Betapa kota telah banyak berubah, tiap gedung berlomba-lomba paling jauh menjulang. Teknologi memberi banyak kemudahan, sekaligus kekosongan. Tapi tak ada yang berubah dengan taman ini. Tetap menawan. Kini aku duduk di sebuah bangku di pinggiran sungai menatap senja bersama Sovia, anak gadisku yang sudah beranjak remaja.

“Bagaimana Papa bertemu Mama?” tanya Sovia.

“Ceritanya panjang.”

“Ayolah. Pasti romantis.”

“Awalnya kekecewaan. Papa ingin membuang kesedihan di tempat ini. Takdir lalu mempertemukan Papa dengan Mamamu.”

“Mengapa Papa bersedih?”

“Cuma sentimentil urusan anak muda.”

“Pasti Mama terlihat cantik sampai Papa bisa terpincut.”

“Pertama bertemu, kulihat Mamamu yang berkacamata tebal, duduk manis di bangku taman seorang diri serius membaca The Alchemis’ sambil memegang sekotak susu cokelat.”

“Mama?!”

“Awalnya Papa sedang patah hati. Papa ditolak oleh seorang perempuan yang ternyata tidak mencintai Papa dengan tulus. Ia hanya ingin menghibur ayahnya yang sakit-sakitan. Setahun berhubungan ternyata ia telah membohongi Papa dan perasaannya sendiri. Ia masih mencintai kekasih lamanya. Mamamu meledek Papa, ‘Anda pasti hendak membuang kesedihan’, katanya. Kami sedikit berdebat, kemudian bertemu lagi di tempat yang sama, membicarakan banyak hal. Begitulah, sampai kemudian menikah, melahirkan kamu.”

“Mama bukan sekadar pelarian ‘kan?”

“Tentu saja tidak. Kisah cinta punya jalannya masing-masing, Sovia. Semakin menyelami, Papa semakin melihat kecantikan Mamamu yang sesungguhnya.”

“Mengapa dinamai ‘Taman Kesedihan’?

“Seperti halnya ‘Rumah Sakit’. Taman ini akan memulihkan jiwamu.”
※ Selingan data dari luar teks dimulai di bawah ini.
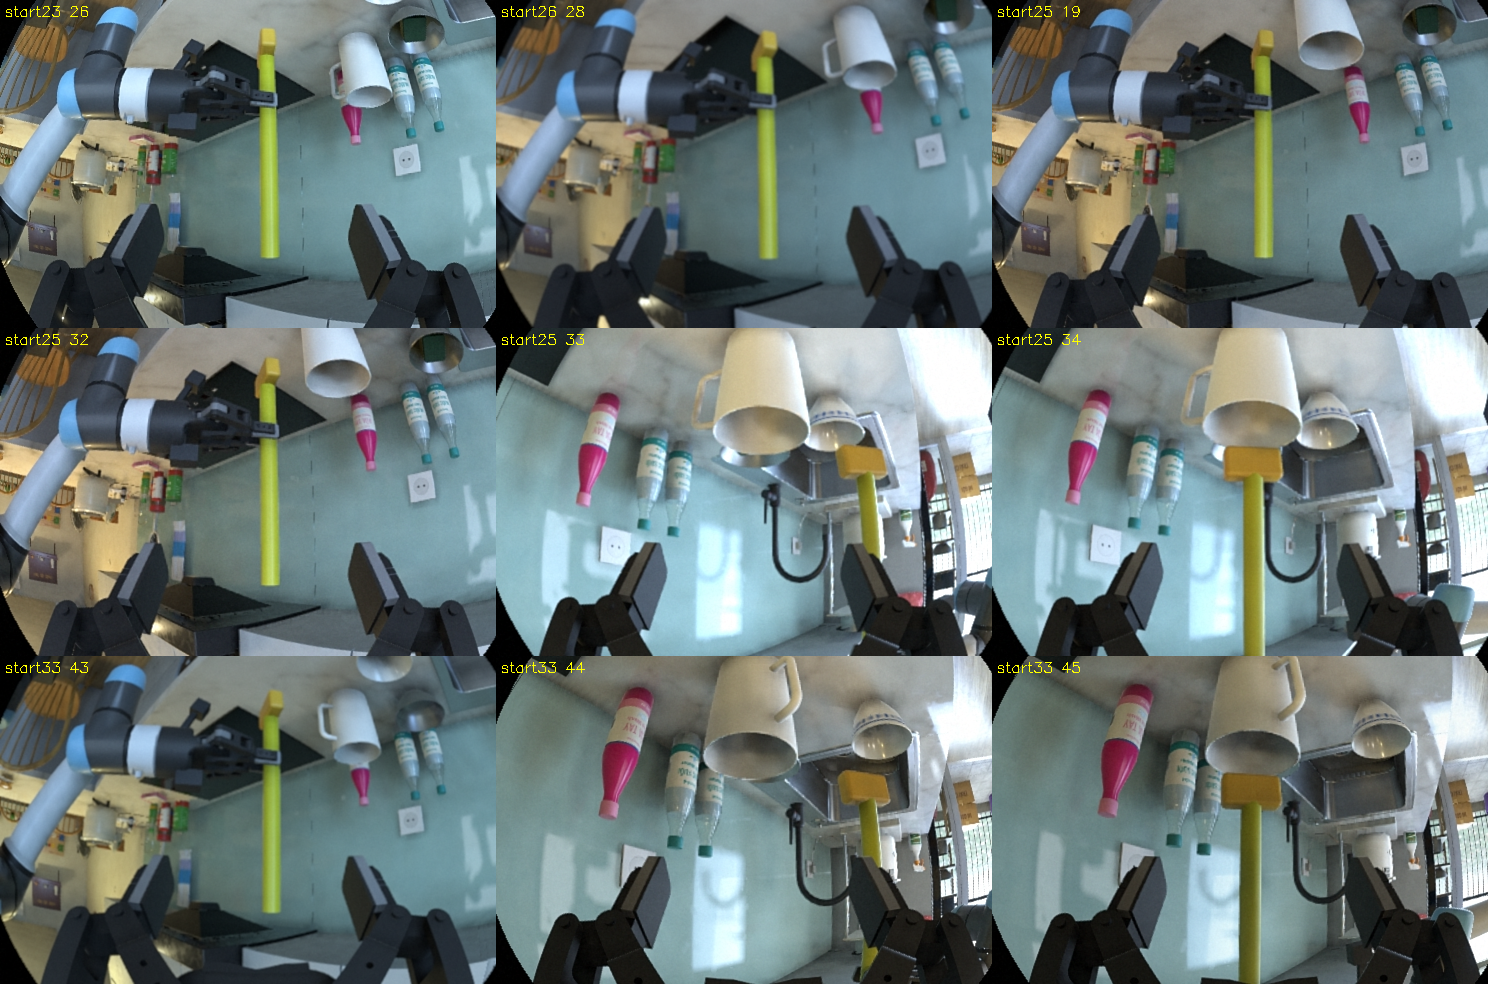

Taman dan senja beradu rupa, laiknya permufakatan abadi bagi jiwa-jiwa penuh romansa. Ia akan meredup seiring lembayung langit yang hendak bertukar warna. Sisa keemasan jatuh di antara celah dahan. Memulangkan jiwa-jiwa sibuk, jiwa yang jengah merajuk.

Begitu manis senyuman itu tergurat. Seperti Mamanya.

Tidak semua hal perlu diceritakan. Semua hal tentang kesedihan, biarlah jadi beban yang terkubur oleh waktu. Oleh empati yang kau sesap sepenuh hati, Sayangku. Hanya kamu yang tahu setiap mimpi burukku. Mimpi dari masa lalu yang gelap. Segelap peristiwa malam itu kala Abah harus mati di tangan orang-orang bersenjata. Ditembus peluru di pedalaman Sumatera. Membuat aku dan Mamak harus menghilang dari dusun, pergi ke ibu kota dengan bekal seadanya. Akhirnya Mamak pun wafat dengan segala sisa perjuangannya membesarkanku seorang diri. Takdir memilihku untuk tetap bertahan di tengah himpitan hidup dan trauma.

Ah! Hanya kamu seorang yang mengerti dan menghapus segala kesedihan. Kini kamu tinggalkan warisan yang paling berharga. Sovia. Akan kujaga ia seperti dulu Mamak menjagaku sampai akhir hayatnya.

Mimpi indah dan tenang-tenanglah di sana, Sayang.